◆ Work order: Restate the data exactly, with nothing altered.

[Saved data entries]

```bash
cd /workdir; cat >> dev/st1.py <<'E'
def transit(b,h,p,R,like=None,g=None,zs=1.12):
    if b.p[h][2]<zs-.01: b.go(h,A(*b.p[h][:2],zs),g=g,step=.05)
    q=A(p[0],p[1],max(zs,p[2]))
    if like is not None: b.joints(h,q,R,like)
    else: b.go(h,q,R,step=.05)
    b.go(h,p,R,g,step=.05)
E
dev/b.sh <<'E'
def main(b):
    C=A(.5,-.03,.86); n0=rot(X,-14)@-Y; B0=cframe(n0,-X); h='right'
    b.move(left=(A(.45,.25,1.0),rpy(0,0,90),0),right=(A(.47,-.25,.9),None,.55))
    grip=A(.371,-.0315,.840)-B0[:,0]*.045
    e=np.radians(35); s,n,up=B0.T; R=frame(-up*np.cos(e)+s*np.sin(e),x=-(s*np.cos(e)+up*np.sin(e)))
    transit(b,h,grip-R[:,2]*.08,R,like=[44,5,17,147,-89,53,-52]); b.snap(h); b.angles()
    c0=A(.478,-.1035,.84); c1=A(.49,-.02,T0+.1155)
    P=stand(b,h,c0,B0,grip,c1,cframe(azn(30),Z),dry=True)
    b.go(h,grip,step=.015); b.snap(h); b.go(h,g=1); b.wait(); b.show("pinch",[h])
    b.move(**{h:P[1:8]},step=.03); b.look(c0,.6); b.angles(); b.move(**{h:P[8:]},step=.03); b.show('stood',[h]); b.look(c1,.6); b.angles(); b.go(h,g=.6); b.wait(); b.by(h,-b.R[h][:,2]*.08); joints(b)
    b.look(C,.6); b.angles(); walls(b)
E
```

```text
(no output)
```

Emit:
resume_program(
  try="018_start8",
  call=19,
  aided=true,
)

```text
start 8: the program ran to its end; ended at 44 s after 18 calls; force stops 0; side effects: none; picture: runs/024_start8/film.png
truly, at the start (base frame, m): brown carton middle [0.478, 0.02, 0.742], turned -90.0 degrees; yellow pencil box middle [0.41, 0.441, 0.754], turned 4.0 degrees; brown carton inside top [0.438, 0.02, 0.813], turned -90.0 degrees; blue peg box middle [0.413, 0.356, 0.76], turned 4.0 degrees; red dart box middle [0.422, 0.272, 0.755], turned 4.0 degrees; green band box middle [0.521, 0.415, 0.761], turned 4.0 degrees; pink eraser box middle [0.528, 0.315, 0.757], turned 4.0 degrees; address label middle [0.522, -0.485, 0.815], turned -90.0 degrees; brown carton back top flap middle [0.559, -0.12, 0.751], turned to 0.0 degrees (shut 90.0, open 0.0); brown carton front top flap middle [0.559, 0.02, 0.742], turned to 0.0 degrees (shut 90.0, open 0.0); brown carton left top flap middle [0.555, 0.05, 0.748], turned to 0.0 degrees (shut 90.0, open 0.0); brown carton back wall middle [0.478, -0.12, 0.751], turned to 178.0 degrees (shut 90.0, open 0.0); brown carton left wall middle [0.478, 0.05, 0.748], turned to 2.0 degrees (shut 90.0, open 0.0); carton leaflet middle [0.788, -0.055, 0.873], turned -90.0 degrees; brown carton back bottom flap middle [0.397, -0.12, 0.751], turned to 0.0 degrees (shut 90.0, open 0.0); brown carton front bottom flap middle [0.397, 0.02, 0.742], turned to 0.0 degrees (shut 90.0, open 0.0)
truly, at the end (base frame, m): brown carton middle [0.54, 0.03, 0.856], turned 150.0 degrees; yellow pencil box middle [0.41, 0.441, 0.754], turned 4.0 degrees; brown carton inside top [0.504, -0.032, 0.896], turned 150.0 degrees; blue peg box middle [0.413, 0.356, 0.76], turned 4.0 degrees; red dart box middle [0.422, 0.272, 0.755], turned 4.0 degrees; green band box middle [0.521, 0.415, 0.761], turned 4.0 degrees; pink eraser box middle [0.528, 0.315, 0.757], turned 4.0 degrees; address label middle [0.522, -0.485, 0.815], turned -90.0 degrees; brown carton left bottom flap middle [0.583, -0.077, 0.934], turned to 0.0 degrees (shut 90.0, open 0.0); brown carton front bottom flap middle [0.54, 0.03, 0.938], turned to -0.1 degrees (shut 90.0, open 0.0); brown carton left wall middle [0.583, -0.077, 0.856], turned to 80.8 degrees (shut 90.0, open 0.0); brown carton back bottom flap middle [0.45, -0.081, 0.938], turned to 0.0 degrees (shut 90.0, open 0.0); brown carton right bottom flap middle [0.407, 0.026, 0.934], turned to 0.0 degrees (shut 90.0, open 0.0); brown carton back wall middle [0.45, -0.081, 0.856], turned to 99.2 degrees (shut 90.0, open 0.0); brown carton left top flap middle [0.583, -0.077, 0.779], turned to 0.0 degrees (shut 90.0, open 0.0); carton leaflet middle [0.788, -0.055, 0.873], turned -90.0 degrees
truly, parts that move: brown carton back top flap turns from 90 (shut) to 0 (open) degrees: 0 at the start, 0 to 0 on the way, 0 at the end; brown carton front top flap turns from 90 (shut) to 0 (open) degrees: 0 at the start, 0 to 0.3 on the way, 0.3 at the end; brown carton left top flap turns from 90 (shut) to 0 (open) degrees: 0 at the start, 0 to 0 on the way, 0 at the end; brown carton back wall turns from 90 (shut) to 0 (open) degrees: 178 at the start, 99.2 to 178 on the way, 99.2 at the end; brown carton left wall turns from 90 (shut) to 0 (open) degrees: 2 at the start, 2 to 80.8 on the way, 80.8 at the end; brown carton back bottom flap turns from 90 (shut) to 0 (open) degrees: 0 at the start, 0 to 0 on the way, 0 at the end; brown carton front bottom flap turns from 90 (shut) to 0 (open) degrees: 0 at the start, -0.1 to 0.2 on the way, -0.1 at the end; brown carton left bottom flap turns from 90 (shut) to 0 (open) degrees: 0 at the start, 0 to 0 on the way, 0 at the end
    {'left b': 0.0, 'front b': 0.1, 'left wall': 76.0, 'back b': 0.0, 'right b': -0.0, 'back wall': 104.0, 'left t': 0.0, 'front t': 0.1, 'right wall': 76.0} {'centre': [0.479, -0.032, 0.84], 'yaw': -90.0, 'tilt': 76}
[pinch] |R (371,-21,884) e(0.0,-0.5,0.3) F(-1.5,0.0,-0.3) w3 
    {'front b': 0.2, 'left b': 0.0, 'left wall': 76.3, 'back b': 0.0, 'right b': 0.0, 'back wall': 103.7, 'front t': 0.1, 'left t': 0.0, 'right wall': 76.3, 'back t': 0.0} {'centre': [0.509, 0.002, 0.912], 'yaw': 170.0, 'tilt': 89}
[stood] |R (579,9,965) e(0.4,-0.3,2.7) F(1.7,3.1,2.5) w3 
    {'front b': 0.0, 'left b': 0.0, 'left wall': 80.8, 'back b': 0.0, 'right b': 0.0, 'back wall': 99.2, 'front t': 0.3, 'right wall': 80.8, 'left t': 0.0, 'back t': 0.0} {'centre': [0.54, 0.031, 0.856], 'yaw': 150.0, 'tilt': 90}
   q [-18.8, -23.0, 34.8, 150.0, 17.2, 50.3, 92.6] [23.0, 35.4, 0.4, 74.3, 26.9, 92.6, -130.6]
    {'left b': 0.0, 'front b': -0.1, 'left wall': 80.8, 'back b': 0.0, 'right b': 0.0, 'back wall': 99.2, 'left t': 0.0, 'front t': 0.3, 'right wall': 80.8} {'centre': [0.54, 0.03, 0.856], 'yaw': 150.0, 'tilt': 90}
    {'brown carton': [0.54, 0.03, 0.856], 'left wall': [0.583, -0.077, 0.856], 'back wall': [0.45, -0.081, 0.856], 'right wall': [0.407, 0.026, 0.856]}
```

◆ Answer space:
```bash
cd /workdir; cat >> dev/st1.py <<'E'
def transit(b,h,p,R,like=None,g=None,zs=1.12):
    if b.p[h][2]<zs-.01: b.go(h,A(*b.p[h][:2],zs),g=g,step=.05)
    q=A(p[0],p[1],max(zs,p[2]))
    if like is not None: b.joints(h,q,R,like)
    else: b.go(h,q,R,step=.05)
    b.go(h,p,R,g,step=.05)
E
dev/b.sh <<'E'
def main(b):
    C=A(.5,-.03,.86); n0=rot(X,-14)@-Y; B0=cframe(n0,-X); h='right'
    b.move(left=(A(.45,.25,1.0),rpy(0,0,90),0),right=(A(.47,-.25,.9),None,.55))
    grip=A(.371,-.0315,.840)-B0[:,0]*.045
    e=np.radians(35); s,n,up=B0.T; R=frame(-up*np.cos(e)+s*np.sin(e),x=-(s*np.cos(e)+up*np.sin(e)))
    transit(b,h,grip-R[:,2]*.08,R,like=[44,5,17,147,-89,53,-52]); b.snap(h); b.angles()
    c0=A(.478,-.1035,.84); c1=A(.49,-.02,T0+.1155)
    P=stand(b,h,c0,B0,grip,c1,cframe(azn(30),Z),dry=True)
    b.go(h,grip,step=.015); b.snap(h); b.go(h,g=1); b.wait(); b.show("pinch",[h])
    b.move(**{h:P[1:8]},step=.03); b.look(c0,.6); b.angles(); b.move(**{h:P[8:]},step=.03); b.show('stood',[h]); b.look(c1,.6); b.angles(); b.go(h,g=.6); b.wait(); b.by(h,-b.R[h][:,2]*.08); joints(b)
    b.look(C,.6); b.angles(); walls(b)
E
```

```text
(no output)
```

Emit:
resume_program(
  try="018_start8",
  call=19,
  aided=true,
)

```text
start 8: the program ran to its end; ended at 44 s after 18 calls; force stops 0; side effects: none; picture: runs/024_start8/film.png
truly, at the start (base frame, m): brown carton middle [0.478, 0.02, 0.742], turned -90.0 degrees; yellow pencil box middle [0.41, 0.441, 0.754], turned 4.0 degrees; brown carton inside top [0.438, 0.02, 0.813], turned -90.0 degrees; blue peg box middle [0.413, 0.356, 0.76], turned 4.0 degrees; red dart box middle [0.422, 0.272, 0.755], turned 4.0 degrees; green band box middle [0.521, 0.415, 0.761], turned 4.0 degrees; pink eraser box middle [0.528, 0.315, 0.757], turned 4.0 degrees; address label middle [0.522, -0.485, 0.815], turned -90.0 degrees; brown carton back top flap middle [0.559, -0.12, 0.751], turned to 0.0 degrees (shut 90.0, open 0.0); brown carton front top flap middle [0.559, 0.02, 0.742], turned to 0.0 degrees (shut 90.0, open 0.0); brown carton left top flap middle [0.555, 0.05, 0.748], turned to 0.0 degrees (shut 90.0, open 0.0); brown carton back wall middle [0.478, -0.12, 0.751], turned to 178.0 degrees (shut 90.0, open 0.0); brown carton left wall middle [0.478, 0.05, 0.748], turned to 2.0 degrees (shut 90.0, open 0.0); carton leaflet middle [0.788, -0.055, 0.873], turned -90.0 degrees; brown carton back bottom flap middle [0.397, -0.12, 0.751], turned to 0.0 degrees (shut 90.0, open 0.0); brown carton front bottom flap middle [0.397, 0.02, 0.742], turned to 0.0 degrees (shut 90.0, open 0.0)
truly, at the end (base frame, m): brown carton middle [0.54, 0.03, 0.856], turned 150.0 degrees; yellow pencil box middle [0.41, 0.441, 0.754], turned 4.0 degrees; brown carton inside top [0.504, -0.032, 0.896], turned 150.0 degrees; blue peg box middle [0.413, 0.356, 0.76], turned 4.0 degrees; red dart box middle [0.422, 0.272, 0.755], turned 4.0 degrees; green band box middle [0.521, 0.415, 0.761], turned 4.0 degrees; pink eraser box middle [0.528, 0.315, 0.757], turned 4.0 degrees; address label middle [0.522, -0.485, 0.815], turned -90.0 degrees; brown carton left bottom flap middle [0.583, -0.077, 0.934], turned to 0.0 degrees (shut 90.0, open 0.0); brown carton front bottom flap middle [0.54, 0.03, 0.938], turned to -0.1 degrees (shut 90.0, open 0.0); brown carton left wall middle [0.583, -0.077, 0.856], turned to 80.8 degrees (shut 90.0, open 0.0); brown carton back bottom flap middle [0.45, -0.081, 0.938], turned to 0.0 degrees (shut 90.0, open 0.0); brown carton right bottom flap middle [0.407, 0.026, 0.934], turned to 0.0 degrees (shut 90.0, open 0.0); brown carton back wall middle [0.45, -0.081, 0.856], turned to 99.2 degrees (shut 90.0, open 0.0); brown carton left top flap middle [0.583, -0.077, 0.779], turned to 0.0 degrees (shut 90.0, open 0.0); carton leaflet middle [0.788, -0.055, 0.873], turned -90.0 degrees
truly, parts that move: brown carton back top flap turns from 90 (shut) to 0 (open) degrees: 0 at the start, 0 to 0 on the way, 0 at the end; brown carton front top flap turns from 90 (shut) to 0 (open) degrees: 0 at the start, 0 to 0.3 on the way, 0.3 at the end; brown carton left top flap turns from 90 (shut) to 0 (open) degrees: 0 at the start, 0 to 0 on the way, 0 at the end; brown carton back wall turns from 90 (shut) to 0 (open) degrees: 178 at the start, 99.2 to 178 on the way, 99.2 at the end; brown carton left wall turns from 90 (shut) to 0 (open) degrees: 2 at the start, 2 to 80.8 on the way, 80.8 at the end; brown carton back bottom flap turns from 90 (shut) to 0 (open) degrees: 0 at the start, 0 to 0 on the way, 0 at the end; brown carton front bottom flap turns from 90 (shut) to 0 (open) degrees: 0 at the start, -0.1 to 0.2 on the way, -0.1 at the end; brown carton left bottom flap turns from 90 (shut) to 0 (open) degrees: 0 at the start, 0 to 0 on the way, 0 at the end
    {'left b': 0.0, 'front b': 0.1, 'left wall': 76.0, 'back b': 0.0, 'right b': -0.0, 'back wall': 104.0, 'left t': 0.0, 'front t': 0.1, 'right wall': 76.0} {'centre': [0.479, -0.032, 0.84], 'yaw': -90.0, 'tilt': 76}
[pinch] |R (371,-21,884) e(0.0,-0.5,0.3) F(-1.5,0.0,-0.3) w3 
    {'front b': 0.2, 'left b': 0.0, 'left wall': 76.3, 'back b': 0.0, 'right b': 0.0, 'back wall': 103.7, 'front t': 0.1, 'left t': 0.0, 'right wall': 76.3, 'back t': 0.0} {'centre': [0.509, 0.002, 0.912], 'yaw': 170.0, 'tilt': 89}
[stood] |R (579,9,965) e(0.4,-0.3,2.7) F(1.7,3.1,2.5) w3 
    {'front b': 0.0, 'left b': 0.0, 'left wall': 80.8, 'back b': 0.0, 'right b': 0.0, 'back wall': 99.2, 'front t': 0.3, 'right wall': 80.8, 'left t': 0.0, 'back t': 0.0} {'centre': [0.54, 0.031, 0.856], 'yaw': 150.0, 'tilt': 90}
   q [-18.8, -23.0, 34.8, 150.0, 17.2, 50.3, 92.6] [23.0, 35.4, 0.4, 74.3, 26.9, 92.6, -130.6]
    {'left b': 0.0, 'front b': -0.1, 'left wall': 80.8, 'back b': 0.0, 'right b': 0.0, 'back wall': 99.2, 'left t': 0.0, 'front t': 0.3, 'right wall': 80.8} {'centre': [0.54, 0.03, 0.856], 'yaw': 150.0, 'tilt': 90}
    {'brown carton': [0.54, 0.03, 0.856], 'left wall': [0.583, -0.077, 0.856], 'back wall': [0.45, -0.081, 0.856], 'right wall': [0.407, 0.026, 0.856]}
```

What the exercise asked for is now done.